Il est plus petit qu’un téléphone portable et pourtant le dernier séquenceur haut débit acquis par le laboratoire de virologie du CHU de Poitiers, le MinION, se révèle être un outil très performant pour traquer les variants.
Au début de l’année 2021, les pouvoirs publics ont mobilisé les laboratoires hospitaliers afin de surveiller l’émergence et la circulation des variants du SARS-CoV-2. Le laboratoire de virologie du CHU de Poitiers s’est donc adapté pour un suivi épidémiologique plus précis en adoptant des techniques d’identifications reposant sur le séquençage de tout ou partie du génome du SARS-CoV-2.
Dans un premier temps, il s’agissait d’appliquer au SARS-CoV-2 une méthode utilisée en virologie pour le génotypage des souches de VIH à la recherche de résistance aux traitements, la méthode dite de Sanger. Cette technique recherche, à des endroits précis du génome du virus, les mutations caractéristiques des différents variants qui sont principalement comprises dans le gène codant la protéine S présente à la surface du virus et cible principale de la réponse immunitaire.
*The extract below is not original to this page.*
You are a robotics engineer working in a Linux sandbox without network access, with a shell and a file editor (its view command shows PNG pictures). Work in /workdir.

C’est par ce biais que les premiers cas de variant sud-africain ont été détectés début février dans le département de la Vienne. Mais cette méthode de séquençage a ses limites puisqu’elle ne permet de séquencer qu’une toute petite partie du génome du virus. Pour une surveillance épidémiologique plus efficace, il est essentiel d’étudier le génome dans sa globalité.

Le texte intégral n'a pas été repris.